The building was sold in 2006 for $426 million, and a deal was made with an outside partner which provided $95 million for renovations. At the time of the sale, 100 of the 163 rental units were rent stabilized, and rumors held that the building would "go condo". In 2008 the change occurred, and The Apthorp became a condominium. The asking prices, nearly $3,000 a square foot, or an average of $6.5 million per apartment, make it "one of the most expensive condominium conversion projects" ever, according to the New York Times.
- "National Register Information System". National Register of Historic Places. National Park Service. March 13, 2009.
- New York City Landmarks Preservation Commission; Dolkart, Andrew S.; Postal, Matthew A. (2009). Postal, Matthew A. (ed.). Guide to New York City Landmarks (4th ed.). New York: John Wiley & Sons. p. 142. ISBN 978-0-470-28963-1.
- White, Norval; Willensky, Elliot & Leadon, Fran (2010). AIA Guide to New York City (5th ed.). New York: Oxford University Press. pp. 380–381. ISBN 978-0-19538-386-7.
- Brockmann, Jorg et al. (2002). One Thousand New York Buildings, p. 350., p. 350, at Google Books
- Betty E. Ezequelle & Joan R. Olshansky (July 1997). "National Register of Historic Places Registration: Apthorp Apartments". New York State Office of Parks, Recreation and Historic Preservation. Retrieved 2011-03-25. See also: "Accompanying seven photos".
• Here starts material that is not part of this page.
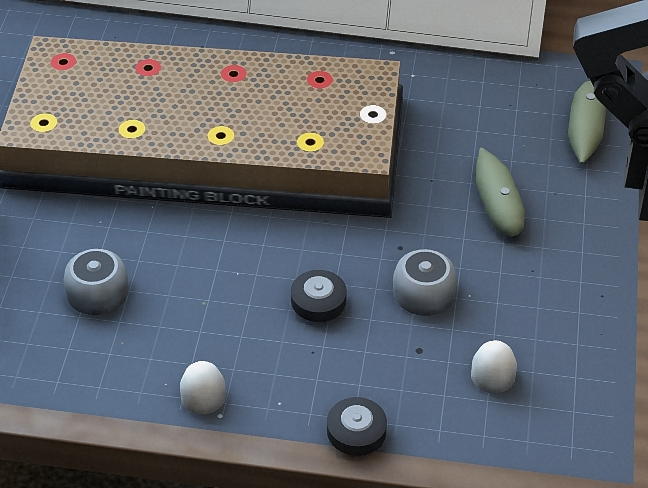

- Goldberger, Paul The City Observed, New York, a Guide to the Architecture of Manhattan. New York: Vintage Brooks, 1979
- Horsley, Carter B. "The Apthorp" on The City Review website
- Alpern, Andrew (1975). New York's Fabulous Luxury Apartments with Original Floor Plans from the Dakota, River House, Olympic Tower and Other Great Buildings. New York: Dover Publications.
- Idov, Michael. "Apoplectic at the Apthorp", New York, September 30, 2007
- Barbanel, Josh (2008-06-22). "Condos at Pedigree Prices". New York Times. Retrieved 2009-09-05.
- "Nora Ephron's Love Affair with the Apthorp" Archived 2008-06-17 at the Wayback Machine on Curbed NY (May 31, 2006)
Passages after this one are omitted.